Of course, food-related crises and riots could be seen as healthy manifestations of a system’s effort to self-regulate: people eat fewer resource-intensive animal products, importers turn to other players for cheaper and more reliable supplies, and nations topple tyrants. But gradual change is generally stronger, and more sustainable, than brutal change. The problem is that even in relatively stable countries, with functioning democracies, this gradual change is sometimes hard to bring about.
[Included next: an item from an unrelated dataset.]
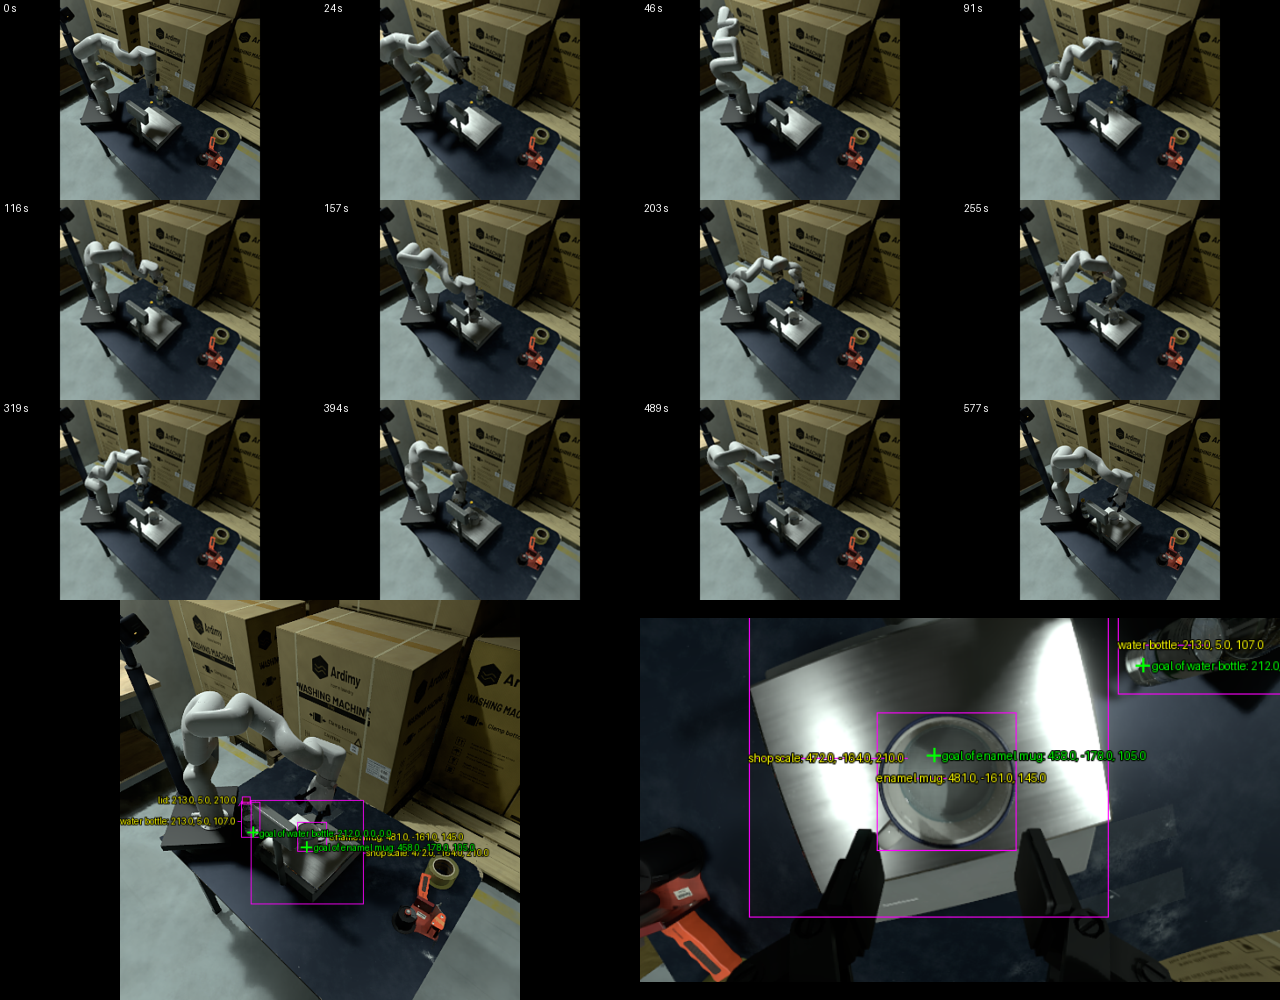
In the case of the U.S. Midwest, for instance, farmers benefit from generous crop insurance funds to cover the losses in corn and soy, and these benefits have only increased under the latest Farm Bill. However, as the Institute for Agriculture and Trade Policy reports, “acknowledgement of increased risk for agriculture has not been coupled with any specific acknowledgement of its primary cause—climate change—or of farmers’ need to take steps to make their cropping systems more resilient to extreme weather.” In short, farmers are financially encouraged to do more of the same, despite rapidly deteriorating conditions, and at a hefty cost to taxpayers. In a particularly absurd move, some are now proposing to fund this year’s crop insurance by cutting into conservation programs.
It would be easy to marvel at the fact that an intensely exploited portion of U.S. land has been feeding much of the world for decades. In the face of unprecedented environmental change, however, it is also necessary to take an honest look at a system that distorts the global market, nurtures dependence, and creates vulnerability. Worldwatch’s Nourishing the Planet program recently highlighted 12 agricultural innovations to improve drought resilience. Ranging from agroforestry to rotating crops and “Meatless Mondays,” some of these innovations come from other countries, and all of them emphasize one thing: diversity. Diversity in plants, in farming practices, in protein sources, and, I would add, diversity in producing countries.
Both the European Union and the United States will have trouble maintaining their subsidies and insurances in the midst of climate disruptions and slow economic recovery, and cutting into conservation funds to pay the bill would be spectacularly misguided. Innovations gathered by Worldwatch tell a different story: as nations start looking elsewhere for new crops, concentrated, subsidized agricultural systems should start looking elsewhere for new ideas.
Antoine Ebel is a Climate and Energy intern at the Worldwatch Institute.